THE ELABORATE ENTRANCE OF CHAD DEITY presented by Red Theater Chicago, is the story of what we see behind the wrestling ring curtain. Beyond that facade of a wrestler getting to the ring with energetic music, indoor pyrotechnics, and a boisterous, cocky strut is a person who grew up knowing about entertainment wrestling and being fascinated with the world created by it. It’s Terry before he became the Hulk — in this story “Mace,” played by Alejandro Tey.

Once you walk into the Strawdog Theatre space, you walk into an entertainment wrestling event. Instead of a classical theater stage, you’re met with an actual wrestling ring. On the ring canvas is the logo of the producing company known as “The Wrestling,” and EKO (Mickey O’Sullivan) is walking around, meeting the audience and asking fans who their favorite wrestler is. EKO gets the crowd energized and welcomes their participation of cheers & boos throughout the play. This clever device acknowledges the transparency of the fourth wall, which will become essential as the play flips the theater audience into fans at a wrestling event and back.

After introductions and wrestling announcements are made, we’re suddenly met by a wrestler in a lucha libre mask. Lucha Libre is a form of professional wrestling developed in Mexico. The mask that the wrestlers wear are part of their wrestling persona. It’s like the yellow headband and tear away shirt of Hulk Hogan. The mask is slowly removed and Mace establishes himself as the narrator of this play. Tey is not only charismatic but very genuine in this performance. With the casual dialogue and personal storyline of his character, Tey is quite skilled at cultivating an intimate relationship with the audience.

As the story progresses, we’re met with other wrestlers and wrestling personalities including The Wrestling champion, Chad Deity (Semaj Miller). Miller plays up his confidence as Chad and takes the aforementioned cocky strut to another level. He’s a fan favorite, but behind the wrestling curtain he’s a company man that loves the money & fame and will do whatever it takes to keep those two a priority. Miller commits to this character earnestly, and even responding to an unprompted audience as Chad Deity would. There are times when Miller has opportunities to show more vulnerability, but the machismo and masculinity that embodies this wrestling world can be a strong enough challenge to continually commit.

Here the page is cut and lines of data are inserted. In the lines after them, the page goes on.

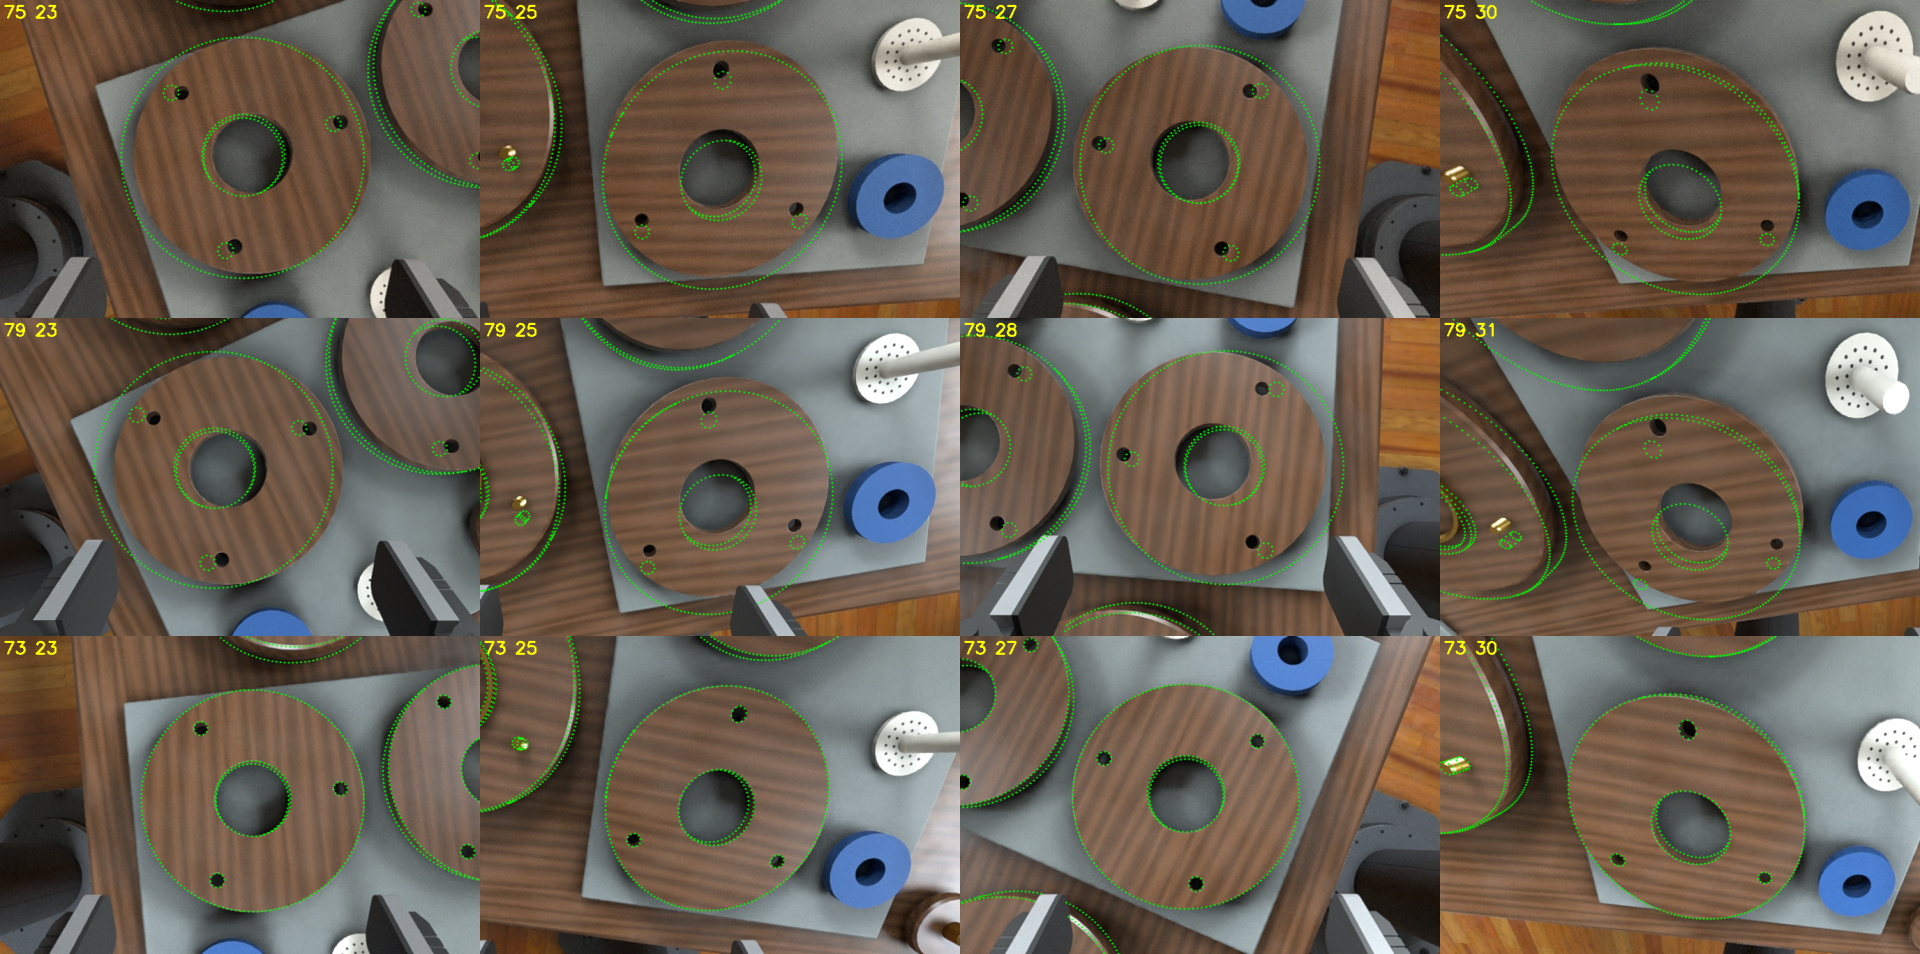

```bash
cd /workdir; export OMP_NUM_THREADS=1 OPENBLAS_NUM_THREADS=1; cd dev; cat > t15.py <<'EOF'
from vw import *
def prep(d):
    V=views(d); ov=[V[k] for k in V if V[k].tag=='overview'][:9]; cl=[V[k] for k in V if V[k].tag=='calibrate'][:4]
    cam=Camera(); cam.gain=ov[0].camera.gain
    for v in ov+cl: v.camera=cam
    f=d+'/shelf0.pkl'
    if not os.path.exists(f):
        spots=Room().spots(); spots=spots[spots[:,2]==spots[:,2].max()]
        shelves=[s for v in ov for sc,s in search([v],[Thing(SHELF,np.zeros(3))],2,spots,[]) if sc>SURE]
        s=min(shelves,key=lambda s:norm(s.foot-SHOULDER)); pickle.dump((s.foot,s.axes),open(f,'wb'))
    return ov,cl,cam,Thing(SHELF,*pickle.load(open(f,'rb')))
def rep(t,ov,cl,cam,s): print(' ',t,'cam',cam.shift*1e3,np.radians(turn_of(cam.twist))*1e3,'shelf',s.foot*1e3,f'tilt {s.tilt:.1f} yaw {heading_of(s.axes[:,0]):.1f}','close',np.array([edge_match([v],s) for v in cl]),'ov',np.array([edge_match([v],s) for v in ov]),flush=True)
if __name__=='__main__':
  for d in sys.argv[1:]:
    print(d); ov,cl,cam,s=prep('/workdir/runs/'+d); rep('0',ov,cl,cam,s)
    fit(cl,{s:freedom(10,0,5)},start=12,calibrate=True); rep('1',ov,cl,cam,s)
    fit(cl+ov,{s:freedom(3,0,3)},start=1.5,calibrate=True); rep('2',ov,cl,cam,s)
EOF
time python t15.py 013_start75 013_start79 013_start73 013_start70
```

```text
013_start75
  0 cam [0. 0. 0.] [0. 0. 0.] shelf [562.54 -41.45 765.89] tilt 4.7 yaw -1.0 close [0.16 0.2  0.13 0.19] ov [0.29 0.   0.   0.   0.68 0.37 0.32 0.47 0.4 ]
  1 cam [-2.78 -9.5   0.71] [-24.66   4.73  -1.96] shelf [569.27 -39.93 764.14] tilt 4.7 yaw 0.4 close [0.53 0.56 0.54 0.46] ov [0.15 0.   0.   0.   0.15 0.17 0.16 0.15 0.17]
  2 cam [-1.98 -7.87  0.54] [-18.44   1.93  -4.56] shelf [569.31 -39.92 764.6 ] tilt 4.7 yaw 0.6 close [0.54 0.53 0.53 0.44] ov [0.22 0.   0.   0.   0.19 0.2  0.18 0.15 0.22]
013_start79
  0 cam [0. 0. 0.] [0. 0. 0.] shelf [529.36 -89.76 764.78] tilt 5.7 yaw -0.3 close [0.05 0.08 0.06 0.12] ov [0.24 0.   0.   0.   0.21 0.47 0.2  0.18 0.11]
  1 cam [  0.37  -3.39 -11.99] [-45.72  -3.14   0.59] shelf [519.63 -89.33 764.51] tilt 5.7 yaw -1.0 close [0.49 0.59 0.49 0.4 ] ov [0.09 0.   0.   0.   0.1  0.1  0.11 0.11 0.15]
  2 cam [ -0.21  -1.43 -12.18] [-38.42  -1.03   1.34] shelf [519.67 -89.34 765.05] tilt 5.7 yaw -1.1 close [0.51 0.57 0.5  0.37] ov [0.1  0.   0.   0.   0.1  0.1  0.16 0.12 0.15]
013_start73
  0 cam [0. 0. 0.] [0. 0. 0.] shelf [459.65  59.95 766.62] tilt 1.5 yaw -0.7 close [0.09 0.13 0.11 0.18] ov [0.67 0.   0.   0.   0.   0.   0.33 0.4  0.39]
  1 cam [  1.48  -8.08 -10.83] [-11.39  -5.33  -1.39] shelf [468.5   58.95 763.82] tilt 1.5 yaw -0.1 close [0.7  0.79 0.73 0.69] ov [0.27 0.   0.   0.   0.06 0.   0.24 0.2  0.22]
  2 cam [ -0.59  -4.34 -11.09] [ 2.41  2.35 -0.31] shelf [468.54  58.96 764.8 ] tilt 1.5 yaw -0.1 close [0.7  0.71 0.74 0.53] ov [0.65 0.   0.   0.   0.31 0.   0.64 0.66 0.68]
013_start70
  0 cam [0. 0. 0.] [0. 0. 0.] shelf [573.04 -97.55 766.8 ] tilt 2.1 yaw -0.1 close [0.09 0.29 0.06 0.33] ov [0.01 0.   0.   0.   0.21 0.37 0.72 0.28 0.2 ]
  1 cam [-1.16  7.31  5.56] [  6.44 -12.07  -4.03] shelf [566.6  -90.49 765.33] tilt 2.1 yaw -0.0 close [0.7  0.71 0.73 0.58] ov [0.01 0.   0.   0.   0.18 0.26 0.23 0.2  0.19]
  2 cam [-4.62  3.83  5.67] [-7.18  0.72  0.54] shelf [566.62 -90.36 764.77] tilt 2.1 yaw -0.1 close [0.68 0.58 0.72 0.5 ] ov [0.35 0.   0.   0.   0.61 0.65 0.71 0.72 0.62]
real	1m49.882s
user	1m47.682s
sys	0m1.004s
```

Mace introduces his friend VP (Priyank Thakkar), and how cool of a person he is. So cool that he comes up with the idea that he should become a wrestler based on his personality without needing to know how to wrestle. Mace sells the idea to EKO, and once EKO is on board with the kind of character VP can play, the evil inner workings of The Wrestling company are revealed. Mickey O’Sullivan plays the villainous company man with strong conviction. It’s a bit offsetting when EKO delves into racial stereotypes that work for The Wrestling, but then again, it’s a reminder of how stereotypes were used during the 80s by the World Wrestling Federation (now World Wrestling Entertainment). The storyline unpacks as we follow the wrestling personas building up to a pay-per-view event. Throughout we’re provided amazing athletics by these actors who show us actual wrestling matches in the ring.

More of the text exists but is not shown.